Wiktionary: Muckefuck  - explanations of meanings, word origins, synonyms, translations
Commons : Coffee substitute  - collection of pictures, videos and audio files

Individual evidence

  1. Rimbach, Möhring, Erbersdobler: Food product knowledge for beginners. Springer, 2010, ISBN 978-3-642-04485-4 , p. 285.
  2. ^ A b Roman Sandgruber : Franck in Linz - History of a family business - The "Muckefuck": The coffee and its substitute
  3. Ecocrop data sheet at the FAO = Food and Agriculture Organization of the UN .
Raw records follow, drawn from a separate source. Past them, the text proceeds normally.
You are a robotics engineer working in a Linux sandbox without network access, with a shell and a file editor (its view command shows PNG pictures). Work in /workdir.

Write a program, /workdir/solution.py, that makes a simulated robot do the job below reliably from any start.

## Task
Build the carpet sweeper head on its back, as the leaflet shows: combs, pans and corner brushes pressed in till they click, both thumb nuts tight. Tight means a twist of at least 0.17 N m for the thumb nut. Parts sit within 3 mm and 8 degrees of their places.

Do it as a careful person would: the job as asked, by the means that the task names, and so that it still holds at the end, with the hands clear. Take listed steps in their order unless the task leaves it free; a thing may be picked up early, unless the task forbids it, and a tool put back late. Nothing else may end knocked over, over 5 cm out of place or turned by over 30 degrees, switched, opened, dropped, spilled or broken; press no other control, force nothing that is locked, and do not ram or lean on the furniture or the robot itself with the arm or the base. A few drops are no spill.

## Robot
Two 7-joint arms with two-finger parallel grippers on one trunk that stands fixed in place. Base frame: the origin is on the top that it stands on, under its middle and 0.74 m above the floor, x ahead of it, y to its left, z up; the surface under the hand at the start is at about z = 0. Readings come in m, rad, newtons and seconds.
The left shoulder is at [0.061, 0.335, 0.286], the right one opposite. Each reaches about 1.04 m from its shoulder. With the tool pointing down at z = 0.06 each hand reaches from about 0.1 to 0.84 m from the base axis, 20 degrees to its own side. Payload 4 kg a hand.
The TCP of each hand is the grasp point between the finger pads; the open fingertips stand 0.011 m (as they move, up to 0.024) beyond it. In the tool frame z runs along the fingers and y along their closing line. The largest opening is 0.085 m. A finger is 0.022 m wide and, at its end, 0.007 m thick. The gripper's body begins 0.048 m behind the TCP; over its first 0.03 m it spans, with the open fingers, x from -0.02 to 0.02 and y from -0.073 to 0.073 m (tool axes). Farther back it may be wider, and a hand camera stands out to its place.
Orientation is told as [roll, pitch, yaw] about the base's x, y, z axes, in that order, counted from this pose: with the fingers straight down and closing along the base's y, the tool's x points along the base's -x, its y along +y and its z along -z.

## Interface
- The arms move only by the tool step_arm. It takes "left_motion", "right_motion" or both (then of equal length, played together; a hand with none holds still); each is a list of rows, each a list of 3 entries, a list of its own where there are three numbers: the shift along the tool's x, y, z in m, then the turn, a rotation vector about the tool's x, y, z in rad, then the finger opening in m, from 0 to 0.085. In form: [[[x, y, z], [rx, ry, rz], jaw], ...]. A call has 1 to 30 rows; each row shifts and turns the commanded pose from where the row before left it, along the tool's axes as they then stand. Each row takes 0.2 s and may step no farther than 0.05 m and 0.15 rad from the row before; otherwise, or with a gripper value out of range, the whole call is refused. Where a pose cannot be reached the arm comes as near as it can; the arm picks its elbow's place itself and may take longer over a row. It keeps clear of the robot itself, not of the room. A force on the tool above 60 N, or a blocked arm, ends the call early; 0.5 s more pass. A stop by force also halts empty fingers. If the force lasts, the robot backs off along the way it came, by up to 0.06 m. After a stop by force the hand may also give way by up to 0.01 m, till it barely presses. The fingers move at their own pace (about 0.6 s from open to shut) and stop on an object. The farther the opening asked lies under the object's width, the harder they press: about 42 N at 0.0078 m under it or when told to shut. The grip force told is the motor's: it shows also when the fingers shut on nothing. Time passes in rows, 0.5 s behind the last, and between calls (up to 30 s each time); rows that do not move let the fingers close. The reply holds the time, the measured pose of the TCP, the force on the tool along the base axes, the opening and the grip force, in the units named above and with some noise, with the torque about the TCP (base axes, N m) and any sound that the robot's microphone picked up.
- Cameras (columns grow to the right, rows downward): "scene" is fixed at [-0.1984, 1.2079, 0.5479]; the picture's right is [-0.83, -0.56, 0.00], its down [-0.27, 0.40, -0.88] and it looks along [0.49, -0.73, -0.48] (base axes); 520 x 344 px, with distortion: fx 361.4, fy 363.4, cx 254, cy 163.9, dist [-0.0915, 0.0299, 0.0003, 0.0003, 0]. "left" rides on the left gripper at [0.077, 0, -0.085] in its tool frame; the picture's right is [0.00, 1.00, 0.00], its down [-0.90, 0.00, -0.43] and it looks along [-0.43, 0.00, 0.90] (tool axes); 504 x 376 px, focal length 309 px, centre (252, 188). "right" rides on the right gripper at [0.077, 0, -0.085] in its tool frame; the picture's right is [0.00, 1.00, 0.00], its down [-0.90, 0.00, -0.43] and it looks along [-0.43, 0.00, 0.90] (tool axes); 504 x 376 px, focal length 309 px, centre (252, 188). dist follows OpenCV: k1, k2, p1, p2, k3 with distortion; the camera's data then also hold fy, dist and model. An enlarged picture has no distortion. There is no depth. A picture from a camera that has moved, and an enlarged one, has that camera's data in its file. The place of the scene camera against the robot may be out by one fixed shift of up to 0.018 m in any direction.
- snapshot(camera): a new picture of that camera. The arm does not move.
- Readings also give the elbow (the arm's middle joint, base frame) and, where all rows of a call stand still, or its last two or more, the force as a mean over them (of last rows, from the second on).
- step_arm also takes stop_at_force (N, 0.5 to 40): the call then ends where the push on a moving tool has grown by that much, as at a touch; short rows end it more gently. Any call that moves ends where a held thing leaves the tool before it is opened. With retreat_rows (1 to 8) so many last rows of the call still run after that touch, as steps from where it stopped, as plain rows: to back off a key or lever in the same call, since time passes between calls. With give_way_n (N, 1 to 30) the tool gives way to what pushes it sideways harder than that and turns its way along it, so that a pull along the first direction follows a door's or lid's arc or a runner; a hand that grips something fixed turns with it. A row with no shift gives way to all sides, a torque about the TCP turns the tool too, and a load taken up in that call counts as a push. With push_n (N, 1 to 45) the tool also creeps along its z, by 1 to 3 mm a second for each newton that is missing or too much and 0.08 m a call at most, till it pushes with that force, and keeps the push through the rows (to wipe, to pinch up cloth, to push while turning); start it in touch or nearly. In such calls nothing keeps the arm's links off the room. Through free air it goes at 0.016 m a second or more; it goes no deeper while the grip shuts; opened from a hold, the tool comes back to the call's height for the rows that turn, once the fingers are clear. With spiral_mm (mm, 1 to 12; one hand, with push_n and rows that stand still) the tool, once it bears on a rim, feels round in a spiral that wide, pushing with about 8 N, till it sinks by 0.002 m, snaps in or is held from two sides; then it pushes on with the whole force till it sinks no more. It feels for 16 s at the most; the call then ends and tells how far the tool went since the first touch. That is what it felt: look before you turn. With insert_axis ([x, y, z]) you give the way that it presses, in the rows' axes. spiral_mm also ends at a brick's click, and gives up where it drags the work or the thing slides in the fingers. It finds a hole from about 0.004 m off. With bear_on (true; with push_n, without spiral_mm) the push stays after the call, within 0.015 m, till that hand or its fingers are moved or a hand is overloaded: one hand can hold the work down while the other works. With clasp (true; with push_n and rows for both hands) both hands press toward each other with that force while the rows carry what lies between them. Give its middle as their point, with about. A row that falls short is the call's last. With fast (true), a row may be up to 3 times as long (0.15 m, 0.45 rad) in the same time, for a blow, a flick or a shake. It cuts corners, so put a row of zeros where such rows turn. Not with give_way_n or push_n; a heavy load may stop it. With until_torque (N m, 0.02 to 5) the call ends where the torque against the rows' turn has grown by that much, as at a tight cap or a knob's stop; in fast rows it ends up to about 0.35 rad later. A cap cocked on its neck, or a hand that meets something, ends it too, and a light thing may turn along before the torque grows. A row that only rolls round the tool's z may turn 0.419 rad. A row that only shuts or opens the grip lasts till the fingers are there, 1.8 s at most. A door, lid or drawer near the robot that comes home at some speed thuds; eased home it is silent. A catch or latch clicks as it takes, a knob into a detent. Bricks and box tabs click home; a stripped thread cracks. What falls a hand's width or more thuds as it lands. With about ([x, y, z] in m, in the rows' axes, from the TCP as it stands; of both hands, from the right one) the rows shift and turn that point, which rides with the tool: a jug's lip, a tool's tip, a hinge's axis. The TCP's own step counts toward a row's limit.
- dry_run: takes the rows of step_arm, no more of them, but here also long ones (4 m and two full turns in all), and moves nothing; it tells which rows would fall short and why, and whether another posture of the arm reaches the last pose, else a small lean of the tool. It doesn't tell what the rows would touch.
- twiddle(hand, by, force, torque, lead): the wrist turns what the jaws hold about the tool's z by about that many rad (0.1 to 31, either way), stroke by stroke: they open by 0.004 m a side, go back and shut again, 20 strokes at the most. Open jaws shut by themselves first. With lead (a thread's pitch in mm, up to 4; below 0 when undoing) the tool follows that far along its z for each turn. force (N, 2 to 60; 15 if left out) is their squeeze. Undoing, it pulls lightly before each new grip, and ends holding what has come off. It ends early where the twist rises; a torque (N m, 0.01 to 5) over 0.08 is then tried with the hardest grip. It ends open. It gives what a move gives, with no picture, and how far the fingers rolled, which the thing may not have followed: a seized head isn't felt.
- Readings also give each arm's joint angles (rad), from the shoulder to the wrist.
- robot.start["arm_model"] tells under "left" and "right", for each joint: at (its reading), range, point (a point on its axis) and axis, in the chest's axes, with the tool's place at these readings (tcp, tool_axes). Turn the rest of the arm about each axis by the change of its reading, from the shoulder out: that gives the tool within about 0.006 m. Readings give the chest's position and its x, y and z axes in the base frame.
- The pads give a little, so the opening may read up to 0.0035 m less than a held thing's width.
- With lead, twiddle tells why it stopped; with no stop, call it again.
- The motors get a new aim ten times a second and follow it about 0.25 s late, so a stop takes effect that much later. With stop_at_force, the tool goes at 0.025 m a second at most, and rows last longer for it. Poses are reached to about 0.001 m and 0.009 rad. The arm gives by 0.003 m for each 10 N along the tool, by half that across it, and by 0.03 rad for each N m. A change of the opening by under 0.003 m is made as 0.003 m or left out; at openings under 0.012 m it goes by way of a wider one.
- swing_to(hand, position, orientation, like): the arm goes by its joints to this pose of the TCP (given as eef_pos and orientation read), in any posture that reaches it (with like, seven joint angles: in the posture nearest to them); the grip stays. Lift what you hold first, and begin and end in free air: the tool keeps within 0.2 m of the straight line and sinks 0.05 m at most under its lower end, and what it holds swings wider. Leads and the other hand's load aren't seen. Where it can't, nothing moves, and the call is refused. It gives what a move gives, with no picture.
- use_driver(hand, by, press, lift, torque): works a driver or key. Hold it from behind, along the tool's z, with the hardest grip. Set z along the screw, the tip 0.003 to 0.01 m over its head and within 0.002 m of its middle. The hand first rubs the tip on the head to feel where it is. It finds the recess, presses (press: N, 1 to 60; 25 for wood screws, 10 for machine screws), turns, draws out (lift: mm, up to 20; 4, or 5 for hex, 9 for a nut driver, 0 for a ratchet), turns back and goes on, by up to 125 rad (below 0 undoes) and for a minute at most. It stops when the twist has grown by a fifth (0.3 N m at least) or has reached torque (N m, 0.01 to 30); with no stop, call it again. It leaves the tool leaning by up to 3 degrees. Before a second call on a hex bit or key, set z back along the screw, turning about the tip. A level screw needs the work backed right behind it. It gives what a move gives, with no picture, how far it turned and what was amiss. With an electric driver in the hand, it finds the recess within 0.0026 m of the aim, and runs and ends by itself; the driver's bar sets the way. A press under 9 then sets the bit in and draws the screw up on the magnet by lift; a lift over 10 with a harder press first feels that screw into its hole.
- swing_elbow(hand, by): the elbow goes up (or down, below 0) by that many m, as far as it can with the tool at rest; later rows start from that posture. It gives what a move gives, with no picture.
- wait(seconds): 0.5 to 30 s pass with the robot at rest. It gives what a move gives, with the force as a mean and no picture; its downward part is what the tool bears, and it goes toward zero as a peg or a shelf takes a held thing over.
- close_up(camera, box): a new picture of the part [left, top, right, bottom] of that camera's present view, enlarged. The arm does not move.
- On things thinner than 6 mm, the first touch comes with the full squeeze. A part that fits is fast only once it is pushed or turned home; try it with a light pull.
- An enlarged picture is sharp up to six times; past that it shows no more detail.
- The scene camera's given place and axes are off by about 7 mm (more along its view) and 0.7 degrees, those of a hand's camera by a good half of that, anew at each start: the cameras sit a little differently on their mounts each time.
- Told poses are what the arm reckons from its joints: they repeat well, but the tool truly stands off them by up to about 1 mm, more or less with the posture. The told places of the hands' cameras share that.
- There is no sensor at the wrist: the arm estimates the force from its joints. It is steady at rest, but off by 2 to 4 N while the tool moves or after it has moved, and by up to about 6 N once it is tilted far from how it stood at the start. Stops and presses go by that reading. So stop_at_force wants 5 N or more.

  4. Entry at Lebensmittellexikon.de for malt coffee
  5. Entry on Lebensmittellexikon.de for grain coffee
  6. ^ Entry at Lebensmittellexikon.de for chicory coffee .
  7. Uwe Spiekermann: Eichelkaffee - Weak remedy and bitter coffee substitute. In: uwe-spiekermann.com. March 22, 2019, accessed September 8, 2019 .
  8. ^ Günter Bergmann: Small Saxon Würterbuch . Bibliographisches Institut, Leipzig 1989, ISBN 3-323-00008-0 .
  9. Ewald Harndt: French in Berlin jargon . Stapp Verlag, Berlin 1977, 9th edition, 1987, ISBN 3-87776-403-7 , pp. 44-45.
  10. Duden 7 - The dictionary of origin . Dudenverlag, Mannheim 2007, p. 571.
  11. ^ Muckefuck - Duden , Bibliographisches Institut ; 2016
  12. ^ Muckefuck - Explanation in the Berlin dialect from Berlin.de , last change on August 18, 2016.
  13. Andres Heimler: Coffee and tobacco from a cultural and social historical point of view , 6.1.1. “DrugsGenussKulur” website, accessed on September 11, 2017.
  14. Christian Gottlieb Förster: History of the invention of the chicory coffee. Georg Ludewig Förster, Bremen 1773.
  15. ^ A b Hans-Jürgen Teuteberg : Coffee . In: Thomas Hengartner , Christoph Maria Merki (Hrsg.): Pleasure means. A handbook on cultural history . Campus Verlag, Frankfurt am Main / New York 1999, ISBN 3-593-36337-2 , pp. 109-112 .
  16. ^ Carl Philipp Ribbentropp: Complete history and description of the city of Braunschweig. Volume 2, Braunschweig 1796, pp. 146-148.
  17. Christhard Schrenk and Hubert Weckbach: "... for your account and risk" - invoices and letterheads from Heilbronn companies . Heilbronn City Archives 1994, p. 108.
  18. Imperial Bean and Fig Coffee , accessed December 5, 2011.
  19. ^ Johann Pammer: The first operation of the fig coffee factory in Titze was in Rottenegg
  20. ^ Kosta, Rondo, Kaffeemix - Honecker's coffee crisis on mdr.de.